TTFB i.e. time between request being made and the start of response received is slow, which suggests either the request takes a long time to get there or the server is slow generating the response.
If you look at request 22 for example 2757ms to receive a response but only 1ms to download it (it probably fits in a single TCP packet)
Most of the images are pretty small, have you thought about using datauris or a sprite image?
I looked at Full Optimization Checklist and there are 82% compresss img and from 18 to last img are checked. Thus I thought there were compressed…
Those img are repeated img and I excluded them from sprites. At least I tried included them and applied to website but I can see other imgs in the sprite.
I did informed my host regarding TTFB and webpagetest but they told me it mostly test scripts or something like that… I asked them to reduced it without increasing the resources.

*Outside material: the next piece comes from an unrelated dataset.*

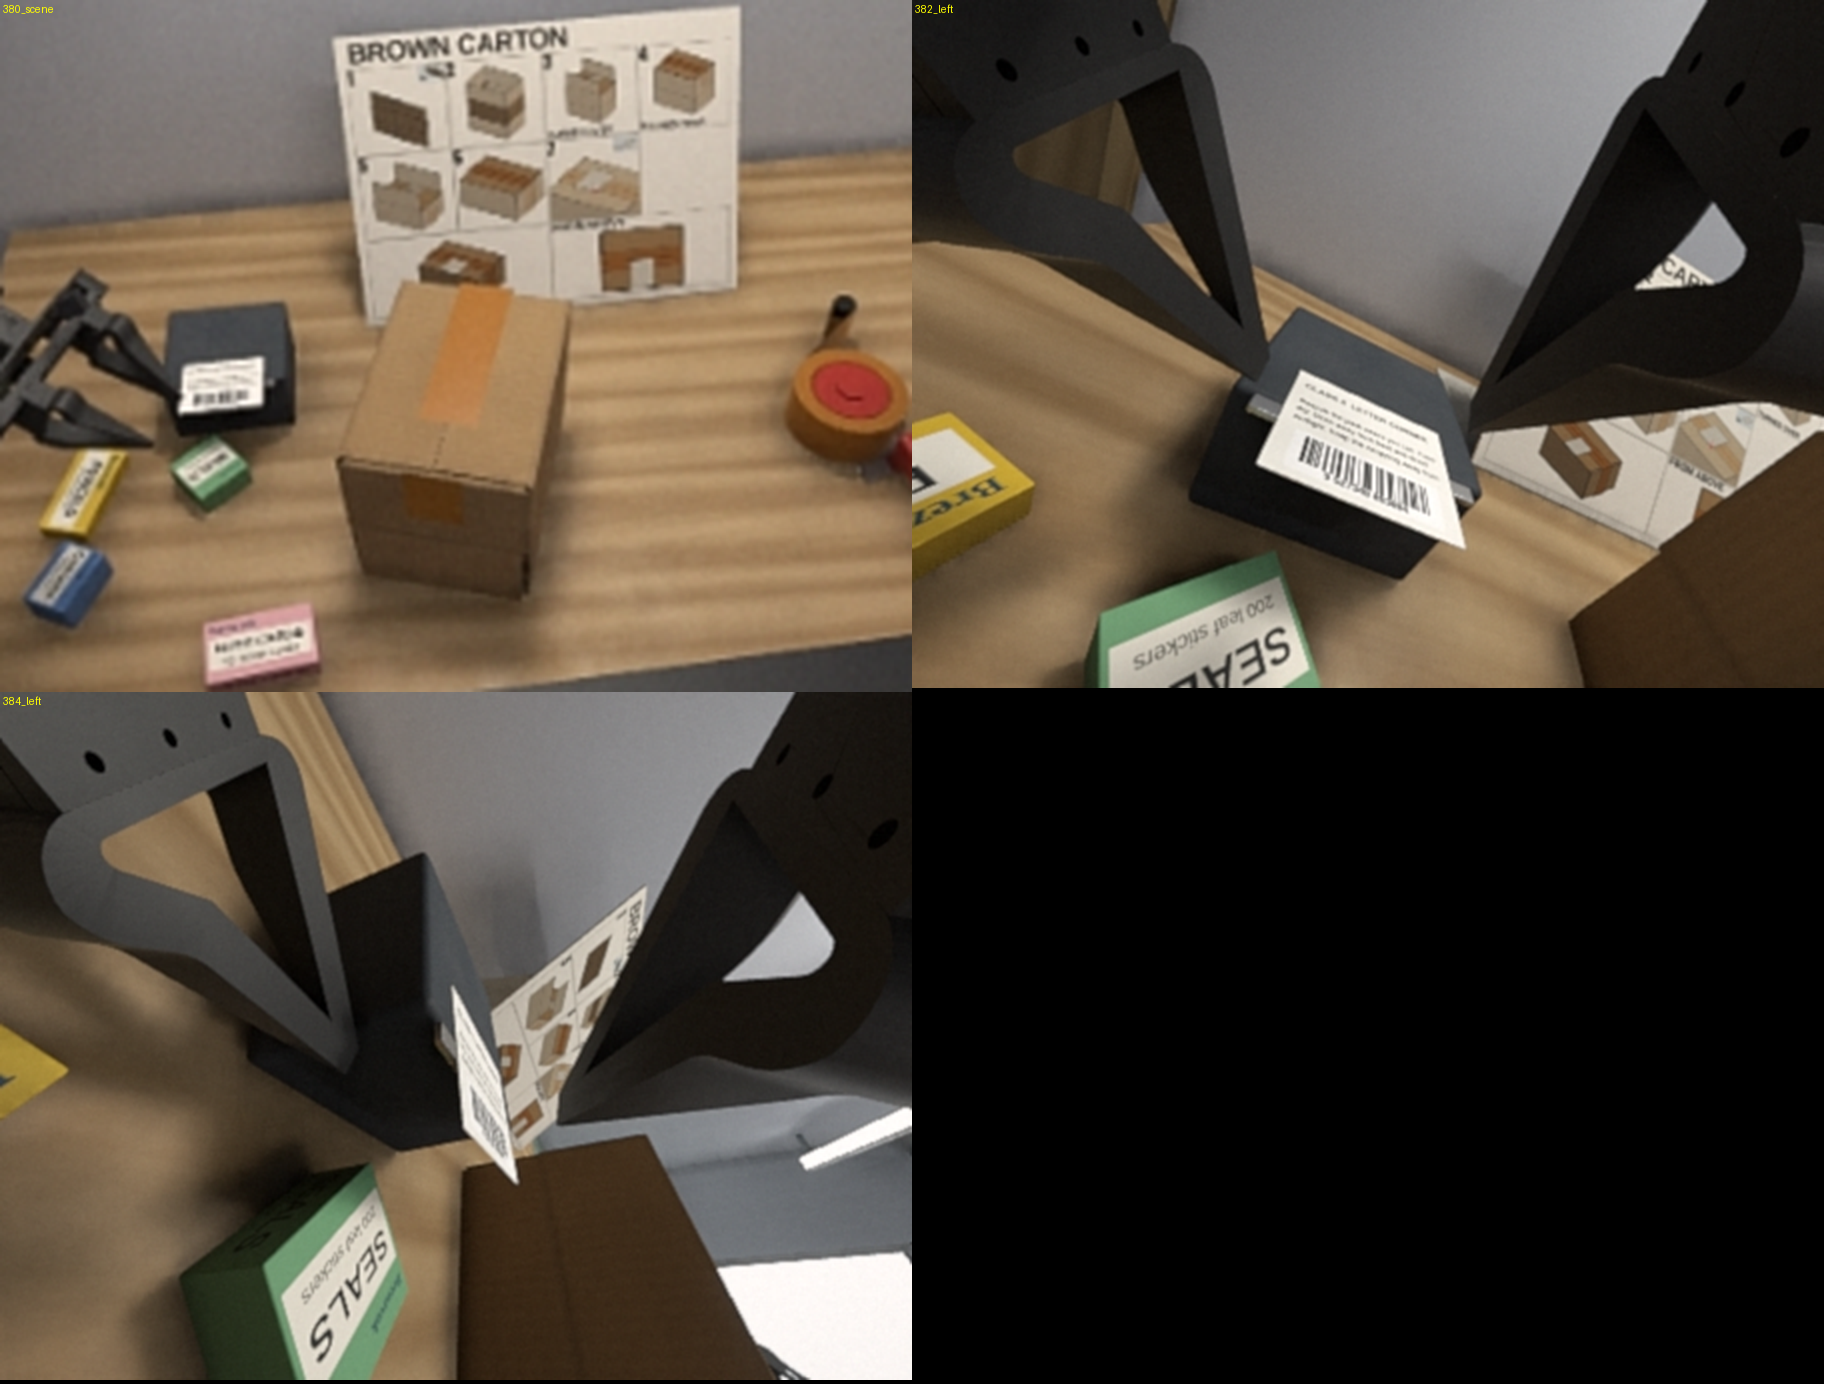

Image compression looks at JPEG images and looks for an opportunity to save bytes by compressing them FURTHER (not that they aren’t compressed at all). It is super-conservative and tries re-compressing jpeg images at a quality level of 85 which should not have any perceivable visual difference.
It seems that when I applied subdomain like images1.domain.com/mod/ to those images will make them load longer. Now I removed it and just put /mod/xxx.png…
Any reason why this happen? I thought it could help to reduce loading time but not increase them…
A new sub-domain (sharding) has some start-up cost where the browser has to do the DNS lookup and establish new connections. It usually only pays off if you have a LOT of static content that you need to serve.